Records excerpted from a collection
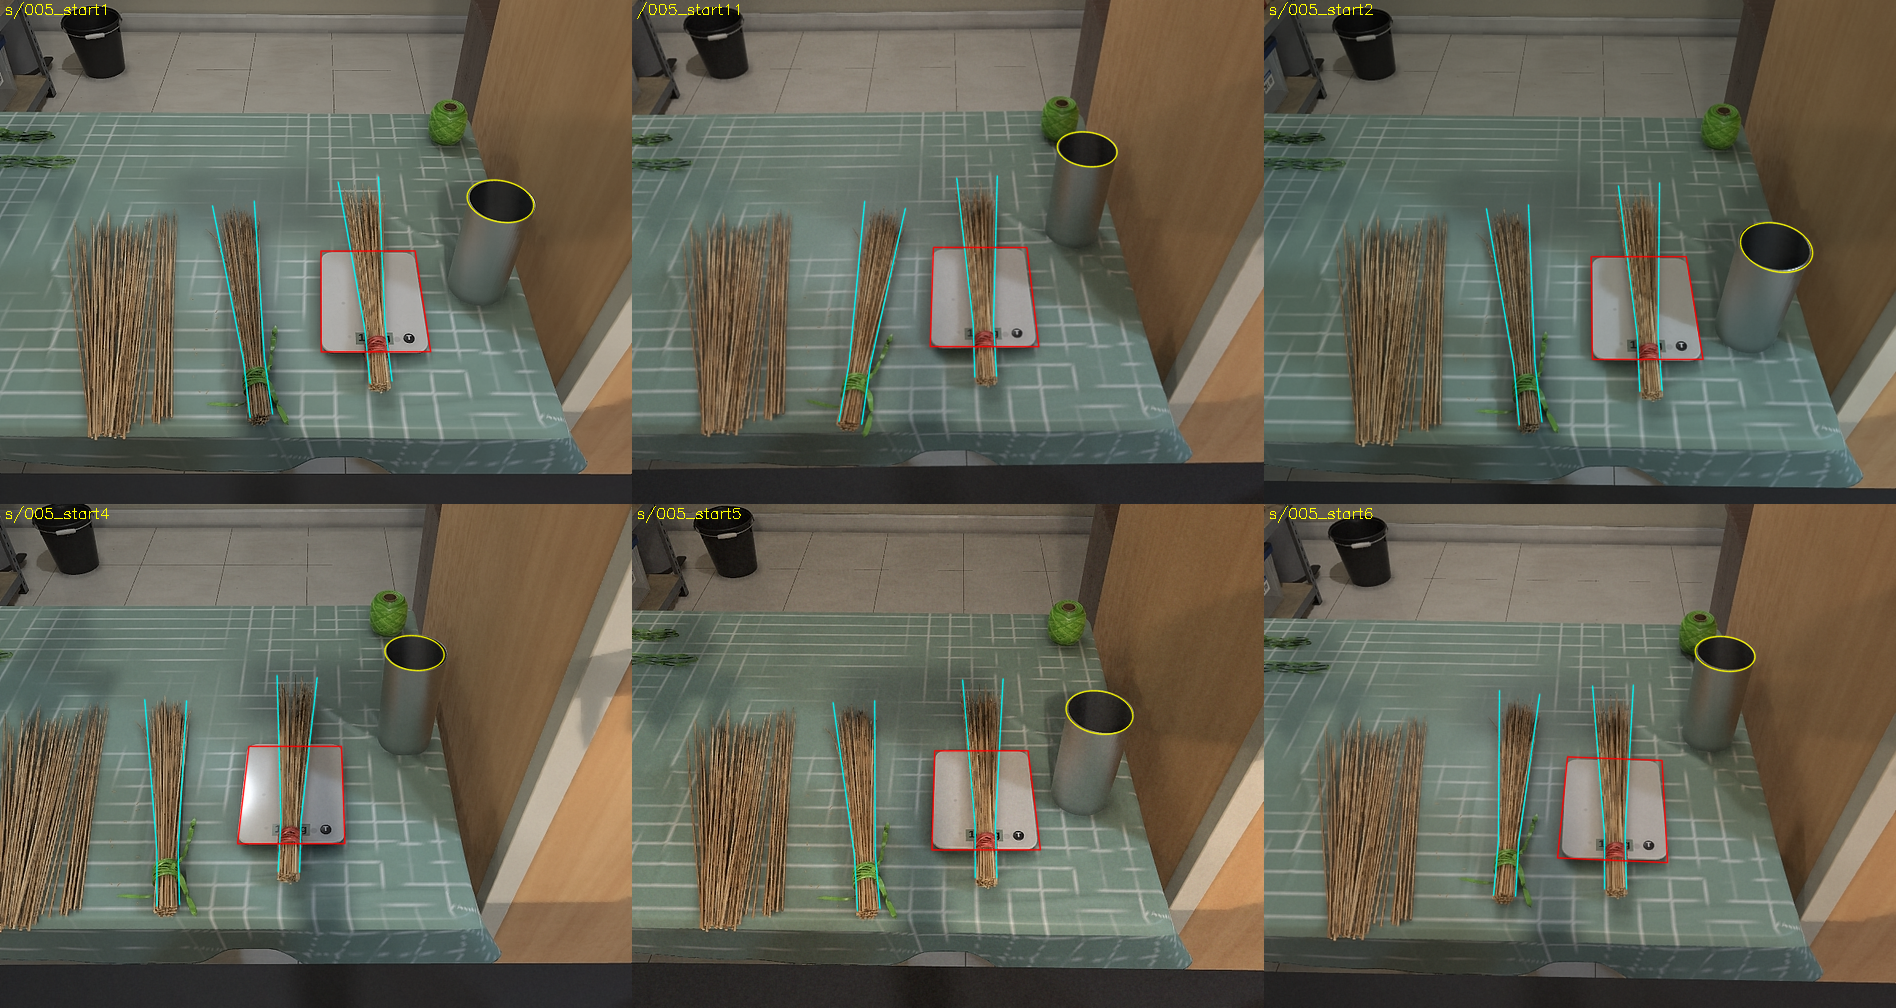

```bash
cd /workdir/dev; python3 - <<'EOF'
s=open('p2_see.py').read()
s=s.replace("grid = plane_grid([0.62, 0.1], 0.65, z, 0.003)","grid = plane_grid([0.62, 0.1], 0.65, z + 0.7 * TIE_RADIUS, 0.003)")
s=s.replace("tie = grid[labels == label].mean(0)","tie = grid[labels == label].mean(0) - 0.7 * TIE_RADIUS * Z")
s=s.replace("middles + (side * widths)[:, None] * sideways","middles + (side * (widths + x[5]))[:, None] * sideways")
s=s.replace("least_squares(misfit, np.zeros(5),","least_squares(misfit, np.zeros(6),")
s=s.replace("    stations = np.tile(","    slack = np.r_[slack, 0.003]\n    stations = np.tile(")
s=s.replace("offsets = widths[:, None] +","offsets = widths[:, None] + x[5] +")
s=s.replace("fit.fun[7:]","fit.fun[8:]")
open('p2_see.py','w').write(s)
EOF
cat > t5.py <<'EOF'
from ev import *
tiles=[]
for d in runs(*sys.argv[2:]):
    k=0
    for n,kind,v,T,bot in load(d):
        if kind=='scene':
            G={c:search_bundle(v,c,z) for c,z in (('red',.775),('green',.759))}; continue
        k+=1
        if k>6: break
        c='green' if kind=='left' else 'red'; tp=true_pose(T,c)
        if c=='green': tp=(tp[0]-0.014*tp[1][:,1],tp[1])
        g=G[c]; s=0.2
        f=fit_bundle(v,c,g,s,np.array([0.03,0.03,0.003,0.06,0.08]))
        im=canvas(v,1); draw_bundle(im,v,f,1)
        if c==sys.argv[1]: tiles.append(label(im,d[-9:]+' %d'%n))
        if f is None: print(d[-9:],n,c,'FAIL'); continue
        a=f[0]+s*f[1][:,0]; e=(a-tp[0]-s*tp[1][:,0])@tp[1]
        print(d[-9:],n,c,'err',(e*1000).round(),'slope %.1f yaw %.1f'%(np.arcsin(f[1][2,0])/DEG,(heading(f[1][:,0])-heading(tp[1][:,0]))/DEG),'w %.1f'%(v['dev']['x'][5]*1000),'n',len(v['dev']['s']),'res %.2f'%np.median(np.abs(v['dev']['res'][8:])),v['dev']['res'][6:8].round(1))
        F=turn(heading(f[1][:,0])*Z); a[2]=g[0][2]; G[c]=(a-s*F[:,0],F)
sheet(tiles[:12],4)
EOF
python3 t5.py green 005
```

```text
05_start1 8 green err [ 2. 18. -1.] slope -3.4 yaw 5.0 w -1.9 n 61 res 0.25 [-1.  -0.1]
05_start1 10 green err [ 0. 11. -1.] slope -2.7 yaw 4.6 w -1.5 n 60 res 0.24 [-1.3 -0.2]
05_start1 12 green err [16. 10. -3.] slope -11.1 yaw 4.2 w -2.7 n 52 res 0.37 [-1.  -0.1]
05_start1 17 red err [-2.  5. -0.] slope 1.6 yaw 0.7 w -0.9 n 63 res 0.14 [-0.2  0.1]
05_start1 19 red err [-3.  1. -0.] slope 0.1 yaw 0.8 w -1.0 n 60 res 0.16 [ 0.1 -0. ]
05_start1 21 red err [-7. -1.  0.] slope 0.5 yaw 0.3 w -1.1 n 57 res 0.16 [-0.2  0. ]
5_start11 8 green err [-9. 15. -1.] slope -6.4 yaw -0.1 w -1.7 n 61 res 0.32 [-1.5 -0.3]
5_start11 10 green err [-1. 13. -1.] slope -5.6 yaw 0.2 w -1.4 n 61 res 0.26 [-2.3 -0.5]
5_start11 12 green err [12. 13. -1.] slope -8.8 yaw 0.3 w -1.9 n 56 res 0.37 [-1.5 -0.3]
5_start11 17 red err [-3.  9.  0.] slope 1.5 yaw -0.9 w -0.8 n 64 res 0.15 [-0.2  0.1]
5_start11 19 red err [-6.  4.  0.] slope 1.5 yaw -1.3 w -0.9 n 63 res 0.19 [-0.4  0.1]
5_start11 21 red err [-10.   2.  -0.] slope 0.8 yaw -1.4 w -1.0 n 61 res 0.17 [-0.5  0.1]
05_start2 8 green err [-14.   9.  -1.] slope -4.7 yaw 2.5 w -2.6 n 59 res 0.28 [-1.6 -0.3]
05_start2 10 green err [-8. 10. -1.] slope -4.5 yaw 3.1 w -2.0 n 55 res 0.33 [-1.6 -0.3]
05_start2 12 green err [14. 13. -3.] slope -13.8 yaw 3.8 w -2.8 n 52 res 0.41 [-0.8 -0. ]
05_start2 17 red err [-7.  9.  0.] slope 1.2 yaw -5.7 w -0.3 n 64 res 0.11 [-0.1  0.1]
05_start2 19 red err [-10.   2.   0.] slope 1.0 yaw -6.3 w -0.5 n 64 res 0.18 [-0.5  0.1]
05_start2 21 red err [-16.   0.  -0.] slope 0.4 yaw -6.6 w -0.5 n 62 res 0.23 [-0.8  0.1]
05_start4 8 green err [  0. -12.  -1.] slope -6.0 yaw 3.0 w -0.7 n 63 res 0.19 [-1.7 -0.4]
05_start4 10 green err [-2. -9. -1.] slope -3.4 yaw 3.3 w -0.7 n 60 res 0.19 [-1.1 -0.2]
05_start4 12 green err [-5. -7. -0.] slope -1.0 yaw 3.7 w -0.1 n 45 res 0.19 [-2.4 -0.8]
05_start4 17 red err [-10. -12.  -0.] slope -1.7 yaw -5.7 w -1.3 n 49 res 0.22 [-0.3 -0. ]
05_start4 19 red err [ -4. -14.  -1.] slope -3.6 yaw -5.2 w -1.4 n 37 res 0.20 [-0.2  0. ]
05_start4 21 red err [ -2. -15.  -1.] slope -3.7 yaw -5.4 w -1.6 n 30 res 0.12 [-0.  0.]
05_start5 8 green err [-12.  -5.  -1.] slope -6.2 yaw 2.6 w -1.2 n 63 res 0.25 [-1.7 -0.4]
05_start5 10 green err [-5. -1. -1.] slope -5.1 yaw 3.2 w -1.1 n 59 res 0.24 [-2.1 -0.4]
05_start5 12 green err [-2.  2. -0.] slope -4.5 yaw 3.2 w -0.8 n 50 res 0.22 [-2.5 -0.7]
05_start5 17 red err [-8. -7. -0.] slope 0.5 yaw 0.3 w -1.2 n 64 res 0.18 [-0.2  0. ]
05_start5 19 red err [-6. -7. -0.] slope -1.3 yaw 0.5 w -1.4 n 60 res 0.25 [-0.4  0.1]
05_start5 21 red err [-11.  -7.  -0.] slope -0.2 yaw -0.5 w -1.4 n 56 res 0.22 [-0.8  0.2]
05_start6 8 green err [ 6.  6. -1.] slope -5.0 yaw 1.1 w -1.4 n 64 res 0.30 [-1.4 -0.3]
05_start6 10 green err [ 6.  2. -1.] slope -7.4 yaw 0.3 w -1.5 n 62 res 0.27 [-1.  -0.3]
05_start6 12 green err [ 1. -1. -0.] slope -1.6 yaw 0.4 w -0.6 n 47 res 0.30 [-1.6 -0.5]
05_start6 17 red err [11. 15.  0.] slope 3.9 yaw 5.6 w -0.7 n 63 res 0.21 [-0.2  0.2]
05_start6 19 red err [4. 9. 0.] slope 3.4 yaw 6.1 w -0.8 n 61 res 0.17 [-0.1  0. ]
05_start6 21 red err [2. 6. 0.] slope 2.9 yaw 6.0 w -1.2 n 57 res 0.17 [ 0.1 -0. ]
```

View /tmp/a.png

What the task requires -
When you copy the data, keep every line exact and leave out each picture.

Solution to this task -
```bash
cd /workdir/dev; python3 - <<'EOF'
s=open('p2_see.py').read()
s=s.replace("grid = plane_grid([0.62, 0.1], 0.65, z, 0.003)","grid = plane_grid([0.62, 0.1], 0.65, z + 0.7 * TIE_RADIUS, 0.003)")
s=s.replace("tie = grid[labels == label].mean(0)","tie = grid[labels == label].mean(0) - 0.7 * TIE_RADIUS * Z")
s=s.replace("middles + (side * widths)[:, None] * sideways","middles + (side * (widths + x[5]))[:, None] * sideways")
s=s.replace("least_squares(misfit, np.zeros(5),","least_squares(misfit, np.zeros(6),")
s=s.replace("    stations = np.tile(","    slack = np.r_[slack, 0.003]\n    stations = np.tile(")
s=s.replace("offsets = widths[:, None] +","offsets = widths[:, None] + x[5] +")
s=s.replace("fit.fun[7:]","fit.fun[8:]")
open('p2_see.py','w').write(s)
EOF
cat > t5.py <<'EOF'
from ev import *
tiles=[]
for d in runs(*sys.argv[2:]):
    k=0
    for n,kind,v,T,bot in load(d):
        if kind=='scene':
            G={c:search_bundle(v,c,z) for c,z in (('red',.775),('green',.759))}; continue
        k+=1
        if k>6: break
        c='green' if kind=='left' else 'red'; tp=true_pose(T,c)
        if c=='green': tp=(tp[0]-0.014*tp[1][:,1],tp[1])
        g=G[c]; s=0.2
        f=fit_bundle(v,c,g,s,np.array([0.03,0.03,0.003,0.06,0.08]))
        im=canvas(v,1); draw_bundle(im,v,f,1)
        if c==sys.argv[1]: tiles.append(label(im,d[-9:]+' %d'%n))
        if f is None: print(d[-9:],n,c,'FAIL'); continue
        a=f[0]+s*f[1][:,0]; e=(a-tp[0]-s*tp[1][:,0])@tp[1]
        print(d[-9:],n,c,'err',(e*1000).round(),'slope %.1f yaw %.1f'%(np.arcsin(f[1][2,0])/DEG,(heading(f[1][:,0])-heading(tp[1][:,0]))/DEG),'w %.1f'%(v['dev']['x'][5]*1000),'n',len(v['dev']['s']),'res %.2f'%np.median(np.abs(v['dev']['res'][8:])),v['dev']['res'][6:8].round(1))
        F=turn(heading(f[1][:,0])*Z); a[2]=g[0][2]; G[c]=(a-s*F[:,0],F)
sheet(tiles[:12],4)
EOF
python3 t5.py green 005
```

```text
05_start1 8 green err [ 2. 18. -1.] slope -3.4 yaw 5.0 w -1.9 n 61 res 0.25 [-1.  -0.1]
05_start1 10 green err [ 0. 11. -1.] slope -2.7 yaw 4.6 w -1.5 n 60 res 0.24 [-1.3 -0.2]
05_start1 12 green err [16. 10. -3.] slope -11.1 yaw 4.2 w -2.7 n 52 res 0.37 [-1.  -0.1]
05_start1 17 red err [-2.  5. -0.] slope 1.6 yaw 0.7 w -0.9 n 63 res 0.14 [-0.2  0.1]
05_start1 19 red err [-3.  1. -0.] slope 0.1 yaw 0.8 w -1.0 n 60 res 0.16 [ 0.1 -0. ]
05_start1 21 red err [-7. -1.  0.] slope 0.5 yaw 0.3 w -1.1 n 57 res 0.16 [-0.2  0. ]
5_start11 8 green err [-9. 15. -1.] slope -6.4 yaw -0.1 w -1.7 n 61 res 0.32 [-1.5 -0.3]
5_start11 10 green err [-1. 13. -1.] slope -5.6 yaw 0.2 w -1.4 n 61 res 0.26 [-2.3 -0.5]
5_start11 12 green err [12. 13. -1.] slope -8.8 yaw 0.3 w -1.9 n 56 res 0.37 [-1.5 -0.3]
5_start11 17 red err [-3.  9.  0.] slope 1.5 yaw -0.9 w -0.8 n 64 res 0.15 [-0.2  0.1]
5_start11 19 red err [-6.  4.  0.] slope 1.5 yaw -1.3 w -0.9 n 63 res 0.19 [-0.4  0.1]
5_start11 21 red err [-10.   2.  -0.] slope 0.8 yaw -1.4 w -1.0 n 61 res 0.17 [-0.5  0.1]
05_start2 8 green err [-14.   9.  -1.] slope -4.7 yaw 2.5 w -2.6 n 59 res 0.28 [-1.6 -0.3]
05_start2 10 green err [-8. 10. -1.] slope -4.5 yaw 3.1 w -2.0 n 55 res 0.33 [-1.6 -0.3]
05_start2 12 green err [14. 13. -3.] slope -13.8 yaw 3.8 w -2.8 n 52 res 0.41 [-0.8 -0. ]
05_start2 17 red err [-7.  9.  0.] slope 1.2 yaw -5.7 w -0.3 n 64 res 0.11 [-0.1  0.1]
05_start2 19 red err [-10.   2.   0.] slope 1.0 yaw -6.3 w -0.5 n 64 res 0.18 [-0.5  0.1]
05_start2 21 red err [-16.   0.  -0.] slope 0.4 yaw -6.6 w -0.5 n 62 res 0.23 [-0.8  0.1]
05_start4 8 green err [  0. -12.  -1.] slope -6.0 yaw 3.0 w -0.7 n 63 res 0.19 [-1.7 -0.4]
05_start4 10 green err [-2. -9. -1.] slope -3.4 yaw 3.3 w -0.7 n 60 res 0.19 [-1.1 -0.2]
05_start4 12 green err [-5. -7. -0.] slope -1.0 yaw 3.7 w -0.1 n 45 res 0.19 [-2.4 -0.8]
05_start4 17 red err [-10. -12.  -0.] slope -1.7 yaw -5.7 w -1.3 n 49 res 0.22 [-0.3 -0. ]
05_start4 19 red err [ -4. -14.  -1.] slope -3.6 yaw -5.2 w -1.4 n 37 res 0.20 [-0.2  0. ]
05_start4 21 red err [ -2. -15.  -1.] slope -3.7 yaw -5.4 w -1.6 n 30 res 0.12 [-0.  0.]
05_start5 8 green err [-12.  -5.  -1.] slope -6.2 yaw 2.6 w -1.2 n 63 res 0.25 [-1.7 -0.4]
05_start5 10 green err [-5. -1. -1.] slope -5.1 yaw 3.2 w -1.1 n 59 res 0.24 [-2.1 -0.4]
05_start5 12 green err [-2.  2. -0.] slope -4.5 yaw 3.2 w -0.8 n 50 res 0.22 [-2.5 -0.7]
05_start5 17 red err [-8. -7. -0.] slope 0.5 yaw 0.3 w -1.2 n 64 res 0.18 [-0.2  0. ]
05_start5 19 red err [-6. -7. -0.] slope -1.3 yaw 0.5 w -1.4 n 60 res 0.25 [-0.4  0.1]
05_start5 21 red err [-11.  -7.  -0.] slope -0.2 yaw -0.5 w -1.4 n 56 res 0.22 [-0.8  0.2]
05_start6 8 green err [ 6.  6. -1.] slope -5.0 yaw 1.1 w -1.4 n 64 res 0.30 [-1.4 -0.3]
05_start6 10 green err [ 6.  2. -1.] slope -7.4 yaw 0.3 w -1.5 n 62 res 0.27 [-1.  -0.3]
05_start6 12 green err [ 1. -1. -0.] slope -1.6 yaw 0.4 w -0.6 n 47 res 0.30 [-1.6 -0.5]
05_start6 17 red err [11. 15.  0.] slope 3.9 yaw 5.6 w -0.7 n 63 res 0.21 [-0.2  0.2]
05_start6 19 red err [4. 9. 0.] slope 3.4 yaw 6.1 w -0.8 n 61 res 0.17 [-0.1  0. ]
05_start6 21 red err [2. 6. 0.] slope 2.9 yaw 6.0 w -1.2 n 57 res 0.17 [ 0.1 -0. ]
```

View /tmp/a.png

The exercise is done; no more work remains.